How accurate is it? What are the arguements for and against it? I know the basic idea of it but I’ve heard so many arguements both ways without any scientific backing it’s just kind of confusing.
All you need to understand is that organic life evolves from a hierarchy of ordered elements and substances.
The important phase(above the subatomic level) in this process is the formation of molecules from the combination of amino acid based proteins. There are twenty known different amino acids that make up protein, which determine what kind of molecule is created. They can be arranged in any order, and every different order produces a molecule with its own characteristic properties.
Now check this out. If you start with only one of each of the twenty, these will suffice to form roughly two billion billion different orders and therefore different molecules.
Now, CHECK THIS OUT. The hemoglobin molecule contains 539 amino acids, including many of the twenty variety which make up the protein. The number of different arrangements in which you can place those hundreds of amino acids is equivalent to a 1 followed by 620 zereos. The number of all subatomic particles in the entire known universe is virtually zero when compared to this number. Yet for hemoglobin to work properly only one arrangement is needed. A mistake in a single amino acid in hemoglobin can produce a molecule that works with dangerous imperfection.
The result. Life evolves no further than the single celled organism or the virus.
The religious people love this fact because they can say that the chances for the hemoglobin molecule to work are so inconceivably slim, it is just as likely that God made it happen. The truth is that it is no less contingent than the units of hydrogen, oxygen, nitrogen, and sulfur required to form an amino acid, and so on down the line.

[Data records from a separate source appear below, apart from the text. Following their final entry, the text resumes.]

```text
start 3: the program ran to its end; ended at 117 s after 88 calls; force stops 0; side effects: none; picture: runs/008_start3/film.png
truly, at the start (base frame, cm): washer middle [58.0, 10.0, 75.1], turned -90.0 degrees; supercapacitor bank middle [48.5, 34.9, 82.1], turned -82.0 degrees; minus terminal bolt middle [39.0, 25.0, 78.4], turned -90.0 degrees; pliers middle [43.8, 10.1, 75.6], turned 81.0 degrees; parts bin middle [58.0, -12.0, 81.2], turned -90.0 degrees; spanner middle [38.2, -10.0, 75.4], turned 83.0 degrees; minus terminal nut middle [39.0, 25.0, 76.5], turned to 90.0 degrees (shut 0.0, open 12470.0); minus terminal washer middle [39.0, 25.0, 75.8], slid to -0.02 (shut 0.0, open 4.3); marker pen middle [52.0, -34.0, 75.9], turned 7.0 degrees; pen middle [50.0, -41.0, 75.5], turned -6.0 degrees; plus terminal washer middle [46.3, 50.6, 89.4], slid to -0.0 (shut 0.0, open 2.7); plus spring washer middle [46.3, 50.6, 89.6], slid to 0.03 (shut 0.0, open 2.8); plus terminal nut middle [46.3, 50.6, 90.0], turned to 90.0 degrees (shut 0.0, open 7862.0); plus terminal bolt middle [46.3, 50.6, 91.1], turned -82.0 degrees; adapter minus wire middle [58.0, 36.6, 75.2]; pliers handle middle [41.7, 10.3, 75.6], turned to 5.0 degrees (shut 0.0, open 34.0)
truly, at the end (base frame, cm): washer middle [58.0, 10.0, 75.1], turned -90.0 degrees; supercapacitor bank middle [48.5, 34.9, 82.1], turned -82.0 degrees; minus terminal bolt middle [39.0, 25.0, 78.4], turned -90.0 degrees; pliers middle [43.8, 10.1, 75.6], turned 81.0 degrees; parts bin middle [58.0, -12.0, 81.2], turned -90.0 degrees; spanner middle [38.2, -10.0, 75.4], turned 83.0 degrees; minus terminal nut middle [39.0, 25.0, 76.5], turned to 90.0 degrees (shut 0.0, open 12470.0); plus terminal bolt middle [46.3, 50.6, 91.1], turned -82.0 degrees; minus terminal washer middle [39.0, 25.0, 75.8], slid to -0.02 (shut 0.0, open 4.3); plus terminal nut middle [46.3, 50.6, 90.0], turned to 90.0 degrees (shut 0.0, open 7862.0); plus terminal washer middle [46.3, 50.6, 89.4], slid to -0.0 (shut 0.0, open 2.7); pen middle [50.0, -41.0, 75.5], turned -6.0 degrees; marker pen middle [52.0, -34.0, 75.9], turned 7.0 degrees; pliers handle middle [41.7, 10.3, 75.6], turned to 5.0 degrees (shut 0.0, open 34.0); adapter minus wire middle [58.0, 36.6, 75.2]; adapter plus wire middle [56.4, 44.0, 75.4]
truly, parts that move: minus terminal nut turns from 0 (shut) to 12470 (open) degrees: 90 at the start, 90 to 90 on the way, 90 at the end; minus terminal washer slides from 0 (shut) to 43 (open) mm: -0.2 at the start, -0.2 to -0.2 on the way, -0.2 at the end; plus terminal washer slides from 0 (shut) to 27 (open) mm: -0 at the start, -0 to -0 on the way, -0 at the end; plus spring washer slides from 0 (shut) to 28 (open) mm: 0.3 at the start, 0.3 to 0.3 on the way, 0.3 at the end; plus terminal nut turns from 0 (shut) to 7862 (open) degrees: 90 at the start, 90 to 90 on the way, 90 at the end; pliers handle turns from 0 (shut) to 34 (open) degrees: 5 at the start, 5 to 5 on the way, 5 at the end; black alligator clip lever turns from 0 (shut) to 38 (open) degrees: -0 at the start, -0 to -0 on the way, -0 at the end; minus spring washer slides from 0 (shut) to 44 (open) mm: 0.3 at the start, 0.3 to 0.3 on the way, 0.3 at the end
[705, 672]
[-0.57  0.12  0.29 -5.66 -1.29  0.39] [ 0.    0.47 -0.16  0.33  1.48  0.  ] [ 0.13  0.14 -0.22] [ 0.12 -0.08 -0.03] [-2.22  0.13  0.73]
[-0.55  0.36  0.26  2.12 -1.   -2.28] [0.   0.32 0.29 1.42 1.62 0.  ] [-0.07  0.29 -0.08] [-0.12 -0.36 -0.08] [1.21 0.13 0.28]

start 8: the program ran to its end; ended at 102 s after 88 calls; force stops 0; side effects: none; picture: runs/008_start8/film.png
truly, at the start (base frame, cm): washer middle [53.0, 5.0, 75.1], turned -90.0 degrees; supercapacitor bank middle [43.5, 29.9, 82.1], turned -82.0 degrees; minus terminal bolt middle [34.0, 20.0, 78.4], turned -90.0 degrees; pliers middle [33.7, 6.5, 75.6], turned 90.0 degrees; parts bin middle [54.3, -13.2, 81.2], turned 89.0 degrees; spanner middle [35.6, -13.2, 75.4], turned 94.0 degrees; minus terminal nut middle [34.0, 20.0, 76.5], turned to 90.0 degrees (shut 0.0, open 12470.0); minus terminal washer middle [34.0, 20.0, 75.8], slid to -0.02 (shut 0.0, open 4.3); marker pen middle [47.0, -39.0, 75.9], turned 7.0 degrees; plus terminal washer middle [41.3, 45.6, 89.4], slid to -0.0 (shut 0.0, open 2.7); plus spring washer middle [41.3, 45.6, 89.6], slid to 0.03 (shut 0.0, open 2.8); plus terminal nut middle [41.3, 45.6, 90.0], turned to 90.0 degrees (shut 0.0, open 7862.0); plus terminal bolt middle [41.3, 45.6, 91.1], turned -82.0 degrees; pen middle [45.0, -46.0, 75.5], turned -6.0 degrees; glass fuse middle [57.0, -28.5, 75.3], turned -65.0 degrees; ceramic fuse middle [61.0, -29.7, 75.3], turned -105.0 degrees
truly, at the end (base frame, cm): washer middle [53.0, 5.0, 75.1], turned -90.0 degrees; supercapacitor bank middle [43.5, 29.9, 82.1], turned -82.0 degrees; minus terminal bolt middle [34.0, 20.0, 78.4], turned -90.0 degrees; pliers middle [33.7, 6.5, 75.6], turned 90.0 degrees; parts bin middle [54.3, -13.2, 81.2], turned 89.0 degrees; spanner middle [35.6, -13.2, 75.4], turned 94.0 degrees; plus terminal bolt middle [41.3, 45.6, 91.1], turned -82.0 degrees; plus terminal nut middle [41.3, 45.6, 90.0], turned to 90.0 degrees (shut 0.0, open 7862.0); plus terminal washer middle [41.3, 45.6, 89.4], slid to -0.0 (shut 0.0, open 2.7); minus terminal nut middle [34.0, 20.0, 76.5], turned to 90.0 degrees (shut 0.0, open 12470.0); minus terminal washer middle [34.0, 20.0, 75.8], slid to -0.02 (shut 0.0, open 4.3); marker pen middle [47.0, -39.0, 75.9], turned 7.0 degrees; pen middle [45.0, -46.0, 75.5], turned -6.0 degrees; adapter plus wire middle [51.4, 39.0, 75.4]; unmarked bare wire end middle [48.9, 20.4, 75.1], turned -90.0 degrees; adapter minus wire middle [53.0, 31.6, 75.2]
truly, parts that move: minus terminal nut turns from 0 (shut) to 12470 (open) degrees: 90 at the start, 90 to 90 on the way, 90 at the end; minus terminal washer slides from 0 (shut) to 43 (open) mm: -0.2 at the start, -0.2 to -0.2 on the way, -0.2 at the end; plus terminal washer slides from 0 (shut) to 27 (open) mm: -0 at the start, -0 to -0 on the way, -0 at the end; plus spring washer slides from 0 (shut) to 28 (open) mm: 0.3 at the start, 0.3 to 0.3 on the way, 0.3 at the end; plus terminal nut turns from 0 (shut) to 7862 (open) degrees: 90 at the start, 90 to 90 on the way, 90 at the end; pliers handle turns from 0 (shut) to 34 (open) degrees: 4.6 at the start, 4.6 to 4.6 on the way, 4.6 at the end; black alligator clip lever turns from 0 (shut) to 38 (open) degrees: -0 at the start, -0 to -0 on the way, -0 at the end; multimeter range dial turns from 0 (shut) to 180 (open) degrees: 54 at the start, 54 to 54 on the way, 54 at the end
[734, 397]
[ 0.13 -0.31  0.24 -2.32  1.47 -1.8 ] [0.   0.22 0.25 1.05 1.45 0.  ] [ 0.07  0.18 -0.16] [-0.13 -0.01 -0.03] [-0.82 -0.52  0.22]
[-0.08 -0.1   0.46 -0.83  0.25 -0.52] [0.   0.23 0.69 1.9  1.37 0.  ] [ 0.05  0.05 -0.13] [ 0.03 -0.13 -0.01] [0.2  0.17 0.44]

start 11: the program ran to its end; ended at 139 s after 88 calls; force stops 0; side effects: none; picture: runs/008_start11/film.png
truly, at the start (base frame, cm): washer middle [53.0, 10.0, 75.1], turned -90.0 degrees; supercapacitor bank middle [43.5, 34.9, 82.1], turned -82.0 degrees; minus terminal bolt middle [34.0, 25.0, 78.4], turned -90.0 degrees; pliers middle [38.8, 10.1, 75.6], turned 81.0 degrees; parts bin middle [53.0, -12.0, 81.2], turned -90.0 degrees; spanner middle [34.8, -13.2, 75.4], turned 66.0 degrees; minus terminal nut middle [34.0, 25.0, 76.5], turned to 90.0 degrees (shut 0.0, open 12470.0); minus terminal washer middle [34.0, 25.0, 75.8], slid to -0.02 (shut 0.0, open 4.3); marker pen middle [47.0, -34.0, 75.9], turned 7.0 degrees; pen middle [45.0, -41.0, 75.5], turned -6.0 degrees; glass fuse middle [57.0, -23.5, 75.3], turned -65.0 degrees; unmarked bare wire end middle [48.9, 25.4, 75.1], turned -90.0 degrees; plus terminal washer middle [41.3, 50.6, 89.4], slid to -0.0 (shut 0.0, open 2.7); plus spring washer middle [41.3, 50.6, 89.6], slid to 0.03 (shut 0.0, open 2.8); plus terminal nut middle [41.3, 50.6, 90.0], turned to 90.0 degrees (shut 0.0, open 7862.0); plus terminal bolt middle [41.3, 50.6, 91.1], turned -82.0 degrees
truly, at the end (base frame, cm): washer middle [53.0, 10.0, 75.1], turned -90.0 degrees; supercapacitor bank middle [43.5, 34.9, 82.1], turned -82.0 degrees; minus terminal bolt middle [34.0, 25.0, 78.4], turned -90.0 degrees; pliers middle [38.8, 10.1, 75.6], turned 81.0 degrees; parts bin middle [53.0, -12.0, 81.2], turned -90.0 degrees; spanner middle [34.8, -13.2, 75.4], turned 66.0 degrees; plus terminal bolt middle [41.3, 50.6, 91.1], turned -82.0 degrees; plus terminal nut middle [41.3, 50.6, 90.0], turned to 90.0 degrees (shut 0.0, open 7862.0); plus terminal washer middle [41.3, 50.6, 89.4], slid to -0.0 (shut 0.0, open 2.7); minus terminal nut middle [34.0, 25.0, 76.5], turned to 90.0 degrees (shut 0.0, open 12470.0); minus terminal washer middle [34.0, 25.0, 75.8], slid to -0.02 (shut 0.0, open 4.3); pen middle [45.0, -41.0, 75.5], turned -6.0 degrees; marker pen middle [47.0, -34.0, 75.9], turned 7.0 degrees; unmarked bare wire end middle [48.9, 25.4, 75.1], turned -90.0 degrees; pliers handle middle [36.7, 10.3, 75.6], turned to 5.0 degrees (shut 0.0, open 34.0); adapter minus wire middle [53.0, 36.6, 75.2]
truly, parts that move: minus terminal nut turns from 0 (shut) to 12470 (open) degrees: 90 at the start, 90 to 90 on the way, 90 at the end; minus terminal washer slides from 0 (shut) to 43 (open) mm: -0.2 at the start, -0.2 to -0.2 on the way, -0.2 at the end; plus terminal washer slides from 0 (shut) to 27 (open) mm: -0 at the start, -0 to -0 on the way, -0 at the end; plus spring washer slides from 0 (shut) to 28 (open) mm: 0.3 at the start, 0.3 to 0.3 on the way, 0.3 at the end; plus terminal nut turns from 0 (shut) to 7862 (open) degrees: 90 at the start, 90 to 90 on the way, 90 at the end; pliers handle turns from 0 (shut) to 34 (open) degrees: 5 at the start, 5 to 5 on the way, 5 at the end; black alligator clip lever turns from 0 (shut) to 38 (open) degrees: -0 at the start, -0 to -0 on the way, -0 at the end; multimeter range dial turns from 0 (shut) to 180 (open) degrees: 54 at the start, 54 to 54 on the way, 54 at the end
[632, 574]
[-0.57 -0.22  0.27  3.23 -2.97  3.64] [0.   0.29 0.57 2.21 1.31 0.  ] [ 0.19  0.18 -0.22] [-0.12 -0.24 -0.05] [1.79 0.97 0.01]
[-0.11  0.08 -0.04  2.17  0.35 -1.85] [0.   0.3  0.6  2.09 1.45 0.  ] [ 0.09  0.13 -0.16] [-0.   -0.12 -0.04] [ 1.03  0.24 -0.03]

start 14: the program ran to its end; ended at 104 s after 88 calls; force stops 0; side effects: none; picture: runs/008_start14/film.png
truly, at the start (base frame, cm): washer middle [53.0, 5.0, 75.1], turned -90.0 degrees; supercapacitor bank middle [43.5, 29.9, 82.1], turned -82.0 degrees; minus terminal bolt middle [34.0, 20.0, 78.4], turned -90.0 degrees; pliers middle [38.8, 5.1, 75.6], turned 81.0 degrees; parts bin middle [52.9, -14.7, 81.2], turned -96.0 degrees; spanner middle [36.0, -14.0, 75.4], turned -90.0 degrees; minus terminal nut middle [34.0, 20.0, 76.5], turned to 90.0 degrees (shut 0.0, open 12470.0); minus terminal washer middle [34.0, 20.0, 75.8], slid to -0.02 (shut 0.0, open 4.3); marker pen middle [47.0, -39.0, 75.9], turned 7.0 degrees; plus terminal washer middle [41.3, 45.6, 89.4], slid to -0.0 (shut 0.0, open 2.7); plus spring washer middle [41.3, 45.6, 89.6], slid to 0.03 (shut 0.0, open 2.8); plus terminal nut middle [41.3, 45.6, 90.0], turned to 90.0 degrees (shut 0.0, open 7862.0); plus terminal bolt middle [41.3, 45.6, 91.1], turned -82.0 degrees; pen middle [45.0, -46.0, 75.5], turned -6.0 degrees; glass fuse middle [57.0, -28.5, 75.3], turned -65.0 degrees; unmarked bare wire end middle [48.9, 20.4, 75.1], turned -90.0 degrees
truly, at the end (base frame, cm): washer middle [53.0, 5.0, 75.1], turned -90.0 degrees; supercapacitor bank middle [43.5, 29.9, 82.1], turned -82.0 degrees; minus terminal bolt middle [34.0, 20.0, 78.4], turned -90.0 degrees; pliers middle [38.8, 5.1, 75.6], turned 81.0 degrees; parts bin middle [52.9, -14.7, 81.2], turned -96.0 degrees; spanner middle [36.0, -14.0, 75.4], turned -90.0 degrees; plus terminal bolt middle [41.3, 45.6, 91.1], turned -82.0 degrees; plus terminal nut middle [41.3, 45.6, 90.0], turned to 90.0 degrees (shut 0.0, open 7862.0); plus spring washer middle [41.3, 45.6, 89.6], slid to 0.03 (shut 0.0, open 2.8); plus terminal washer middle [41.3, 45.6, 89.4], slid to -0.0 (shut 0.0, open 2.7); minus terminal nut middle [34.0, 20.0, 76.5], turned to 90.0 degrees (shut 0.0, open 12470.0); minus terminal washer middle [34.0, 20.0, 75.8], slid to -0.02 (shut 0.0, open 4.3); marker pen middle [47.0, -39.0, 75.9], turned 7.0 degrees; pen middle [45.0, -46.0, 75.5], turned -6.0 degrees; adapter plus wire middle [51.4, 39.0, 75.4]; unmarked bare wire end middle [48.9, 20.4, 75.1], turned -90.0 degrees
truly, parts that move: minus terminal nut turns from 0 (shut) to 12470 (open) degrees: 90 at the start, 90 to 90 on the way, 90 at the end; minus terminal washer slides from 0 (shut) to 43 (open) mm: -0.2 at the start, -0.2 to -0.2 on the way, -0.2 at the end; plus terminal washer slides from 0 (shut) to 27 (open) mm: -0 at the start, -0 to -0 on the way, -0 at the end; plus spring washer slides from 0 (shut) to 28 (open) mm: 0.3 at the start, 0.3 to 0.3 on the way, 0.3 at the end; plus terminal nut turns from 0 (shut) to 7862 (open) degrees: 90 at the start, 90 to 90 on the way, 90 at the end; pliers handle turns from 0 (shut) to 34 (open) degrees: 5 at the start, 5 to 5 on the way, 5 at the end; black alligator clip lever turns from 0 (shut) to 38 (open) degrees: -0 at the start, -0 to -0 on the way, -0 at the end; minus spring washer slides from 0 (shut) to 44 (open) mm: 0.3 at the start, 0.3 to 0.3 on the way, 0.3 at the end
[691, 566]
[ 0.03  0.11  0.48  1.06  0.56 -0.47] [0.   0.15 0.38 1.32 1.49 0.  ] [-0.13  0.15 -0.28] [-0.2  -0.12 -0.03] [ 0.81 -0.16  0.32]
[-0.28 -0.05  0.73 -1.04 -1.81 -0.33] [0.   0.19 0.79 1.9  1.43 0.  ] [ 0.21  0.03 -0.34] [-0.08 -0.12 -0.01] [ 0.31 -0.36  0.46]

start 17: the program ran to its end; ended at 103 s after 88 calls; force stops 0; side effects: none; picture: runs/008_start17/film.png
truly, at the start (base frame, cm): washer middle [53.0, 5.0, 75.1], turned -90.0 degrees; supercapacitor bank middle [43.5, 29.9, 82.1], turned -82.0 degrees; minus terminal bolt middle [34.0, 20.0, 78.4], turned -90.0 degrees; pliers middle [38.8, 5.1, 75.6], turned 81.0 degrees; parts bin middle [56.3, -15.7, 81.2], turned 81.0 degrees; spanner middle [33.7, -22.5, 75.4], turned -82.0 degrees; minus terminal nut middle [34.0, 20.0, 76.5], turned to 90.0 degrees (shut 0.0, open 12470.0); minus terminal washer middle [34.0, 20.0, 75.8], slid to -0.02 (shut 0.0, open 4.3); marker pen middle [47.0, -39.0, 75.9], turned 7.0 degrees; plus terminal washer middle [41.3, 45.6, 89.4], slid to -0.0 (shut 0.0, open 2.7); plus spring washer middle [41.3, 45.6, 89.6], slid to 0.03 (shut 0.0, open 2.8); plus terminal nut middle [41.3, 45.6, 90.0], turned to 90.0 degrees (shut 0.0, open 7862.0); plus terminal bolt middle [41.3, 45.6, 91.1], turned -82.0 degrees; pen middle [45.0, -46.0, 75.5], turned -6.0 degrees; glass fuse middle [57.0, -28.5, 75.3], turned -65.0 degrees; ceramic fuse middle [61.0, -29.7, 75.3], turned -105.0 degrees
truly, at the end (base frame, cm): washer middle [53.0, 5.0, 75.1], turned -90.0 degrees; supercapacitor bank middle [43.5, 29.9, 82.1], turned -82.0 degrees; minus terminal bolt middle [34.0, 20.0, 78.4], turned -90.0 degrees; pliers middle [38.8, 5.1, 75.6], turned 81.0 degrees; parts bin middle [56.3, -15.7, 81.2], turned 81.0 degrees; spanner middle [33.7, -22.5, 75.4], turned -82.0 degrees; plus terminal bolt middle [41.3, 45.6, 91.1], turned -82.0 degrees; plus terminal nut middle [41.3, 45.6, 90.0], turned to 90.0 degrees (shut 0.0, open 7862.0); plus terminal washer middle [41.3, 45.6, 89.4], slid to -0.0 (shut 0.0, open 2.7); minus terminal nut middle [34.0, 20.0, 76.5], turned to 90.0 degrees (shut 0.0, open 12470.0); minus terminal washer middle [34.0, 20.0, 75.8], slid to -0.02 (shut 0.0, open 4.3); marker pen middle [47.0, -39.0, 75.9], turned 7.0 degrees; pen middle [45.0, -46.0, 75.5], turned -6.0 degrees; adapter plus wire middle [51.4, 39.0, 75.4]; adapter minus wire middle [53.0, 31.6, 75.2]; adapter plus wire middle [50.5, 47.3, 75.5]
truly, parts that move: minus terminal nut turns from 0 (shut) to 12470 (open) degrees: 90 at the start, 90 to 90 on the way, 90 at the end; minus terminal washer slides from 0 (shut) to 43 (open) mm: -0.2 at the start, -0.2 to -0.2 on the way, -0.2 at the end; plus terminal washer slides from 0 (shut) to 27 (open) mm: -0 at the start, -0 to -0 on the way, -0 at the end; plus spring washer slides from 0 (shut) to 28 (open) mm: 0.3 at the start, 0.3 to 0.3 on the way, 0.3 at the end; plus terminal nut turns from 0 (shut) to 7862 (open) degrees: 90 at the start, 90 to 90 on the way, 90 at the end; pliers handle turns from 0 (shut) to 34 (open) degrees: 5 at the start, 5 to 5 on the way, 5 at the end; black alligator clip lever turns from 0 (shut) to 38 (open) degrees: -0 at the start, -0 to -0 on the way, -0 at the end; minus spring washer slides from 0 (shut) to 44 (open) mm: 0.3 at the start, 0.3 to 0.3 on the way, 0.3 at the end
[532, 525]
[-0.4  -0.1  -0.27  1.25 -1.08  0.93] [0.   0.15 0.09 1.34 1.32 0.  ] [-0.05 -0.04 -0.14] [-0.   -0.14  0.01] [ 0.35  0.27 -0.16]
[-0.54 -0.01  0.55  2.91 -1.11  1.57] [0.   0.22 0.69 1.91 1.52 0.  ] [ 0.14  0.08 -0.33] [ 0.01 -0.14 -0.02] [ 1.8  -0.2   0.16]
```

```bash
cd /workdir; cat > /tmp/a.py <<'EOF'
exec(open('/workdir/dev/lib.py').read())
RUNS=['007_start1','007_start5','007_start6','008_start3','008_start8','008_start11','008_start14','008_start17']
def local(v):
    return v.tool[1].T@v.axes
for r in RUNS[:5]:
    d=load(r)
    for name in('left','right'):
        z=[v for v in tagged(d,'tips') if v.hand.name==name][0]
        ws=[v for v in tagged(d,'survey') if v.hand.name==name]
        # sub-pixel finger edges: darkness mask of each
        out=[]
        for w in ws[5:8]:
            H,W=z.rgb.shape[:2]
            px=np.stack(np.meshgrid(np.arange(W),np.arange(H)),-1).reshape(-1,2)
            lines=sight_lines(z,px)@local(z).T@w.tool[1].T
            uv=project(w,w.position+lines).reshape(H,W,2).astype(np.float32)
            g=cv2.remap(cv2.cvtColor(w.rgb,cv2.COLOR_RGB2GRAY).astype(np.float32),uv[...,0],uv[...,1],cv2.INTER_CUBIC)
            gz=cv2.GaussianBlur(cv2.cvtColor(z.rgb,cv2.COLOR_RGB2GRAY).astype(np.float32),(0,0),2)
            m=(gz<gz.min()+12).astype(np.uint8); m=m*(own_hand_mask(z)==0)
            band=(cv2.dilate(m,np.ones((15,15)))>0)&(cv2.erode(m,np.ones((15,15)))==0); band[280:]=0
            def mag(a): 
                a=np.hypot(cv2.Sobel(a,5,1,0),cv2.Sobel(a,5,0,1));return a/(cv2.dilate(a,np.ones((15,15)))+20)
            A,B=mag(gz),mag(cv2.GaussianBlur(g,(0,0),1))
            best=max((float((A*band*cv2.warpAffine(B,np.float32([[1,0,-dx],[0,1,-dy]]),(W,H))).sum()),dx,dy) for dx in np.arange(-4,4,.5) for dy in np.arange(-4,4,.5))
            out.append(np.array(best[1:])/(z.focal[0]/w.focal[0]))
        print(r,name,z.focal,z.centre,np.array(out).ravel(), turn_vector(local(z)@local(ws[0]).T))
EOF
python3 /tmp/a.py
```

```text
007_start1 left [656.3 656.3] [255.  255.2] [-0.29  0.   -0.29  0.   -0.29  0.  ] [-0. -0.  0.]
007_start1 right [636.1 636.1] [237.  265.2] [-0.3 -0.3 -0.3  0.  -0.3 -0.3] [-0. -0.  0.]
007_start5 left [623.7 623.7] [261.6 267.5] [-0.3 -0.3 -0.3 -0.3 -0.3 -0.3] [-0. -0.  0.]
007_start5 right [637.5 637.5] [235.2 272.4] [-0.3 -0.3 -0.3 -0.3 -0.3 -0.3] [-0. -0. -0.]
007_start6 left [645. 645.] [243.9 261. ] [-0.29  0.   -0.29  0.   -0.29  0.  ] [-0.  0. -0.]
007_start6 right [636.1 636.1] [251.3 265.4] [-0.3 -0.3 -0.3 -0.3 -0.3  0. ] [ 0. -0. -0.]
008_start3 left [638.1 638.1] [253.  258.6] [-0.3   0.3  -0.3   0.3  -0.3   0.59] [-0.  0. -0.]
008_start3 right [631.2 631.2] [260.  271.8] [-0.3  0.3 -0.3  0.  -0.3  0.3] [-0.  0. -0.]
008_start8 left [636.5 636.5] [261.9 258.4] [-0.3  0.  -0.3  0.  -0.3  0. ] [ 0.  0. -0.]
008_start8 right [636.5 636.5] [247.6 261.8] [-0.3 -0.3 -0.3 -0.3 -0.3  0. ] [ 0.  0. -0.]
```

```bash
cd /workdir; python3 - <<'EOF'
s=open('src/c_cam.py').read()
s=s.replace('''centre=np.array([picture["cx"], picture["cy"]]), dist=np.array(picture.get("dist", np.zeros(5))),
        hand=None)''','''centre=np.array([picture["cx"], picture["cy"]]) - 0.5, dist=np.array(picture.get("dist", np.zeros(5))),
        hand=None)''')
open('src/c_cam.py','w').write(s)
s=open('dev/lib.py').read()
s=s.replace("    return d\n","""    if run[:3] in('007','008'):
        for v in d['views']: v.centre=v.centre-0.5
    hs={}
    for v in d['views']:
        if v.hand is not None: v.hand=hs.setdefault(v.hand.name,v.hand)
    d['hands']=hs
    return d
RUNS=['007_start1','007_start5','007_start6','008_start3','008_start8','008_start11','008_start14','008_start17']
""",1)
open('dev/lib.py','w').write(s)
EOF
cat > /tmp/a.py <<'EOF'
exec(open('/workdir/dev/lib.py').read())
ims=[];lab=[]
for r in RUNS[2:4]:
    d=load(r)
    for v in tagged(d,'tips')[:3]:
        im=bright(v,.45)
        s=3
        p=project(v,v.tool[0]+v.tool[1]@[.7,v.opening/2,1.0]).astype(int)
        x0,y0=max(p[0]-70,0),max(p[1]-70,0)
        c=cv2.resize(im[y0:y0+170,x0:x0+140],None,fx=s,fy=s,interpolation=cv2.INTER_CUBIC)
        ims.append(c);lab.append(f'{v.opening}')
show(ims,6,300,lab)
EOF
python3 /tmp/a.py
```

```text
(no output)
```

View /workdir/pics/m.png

Alright that helps. Still leads to more questions but that’ll do thanks.
cba,
Okay, maybe that was a little short, eh? I was in a hurry and posted only what I consider to be the key points in the theory for the origins of life. Obviously there is more to it, but you can limit your inquiries to chemistry and start with the study of polymeric molecules. Anything before that is getting into base physics. And for physics, me and that rock over there are pretty much the same thing. When we add the attribute of “life” to an object, we are within the domain of chemistry.
What questions do you have? What theories have you heard?
I would hope that if my post “wouldn’t do,” you would tell me. There is, by the way, a google search option, if you merely want some information about the issue. If you are wishing to literally discuss it, start with some propositions and/or questions, something more than “how accurate is it.”
For that I would ask “what is the alternative?” What is “accurate?” Do you mean in the sense of being self consistent or do you mean the likelihood of the possibility of the model of evolution to be “true” when compared to an alternative, which is, of course, my question. “What” is the other theory?
Reminds me of sickle cell haemoglobin.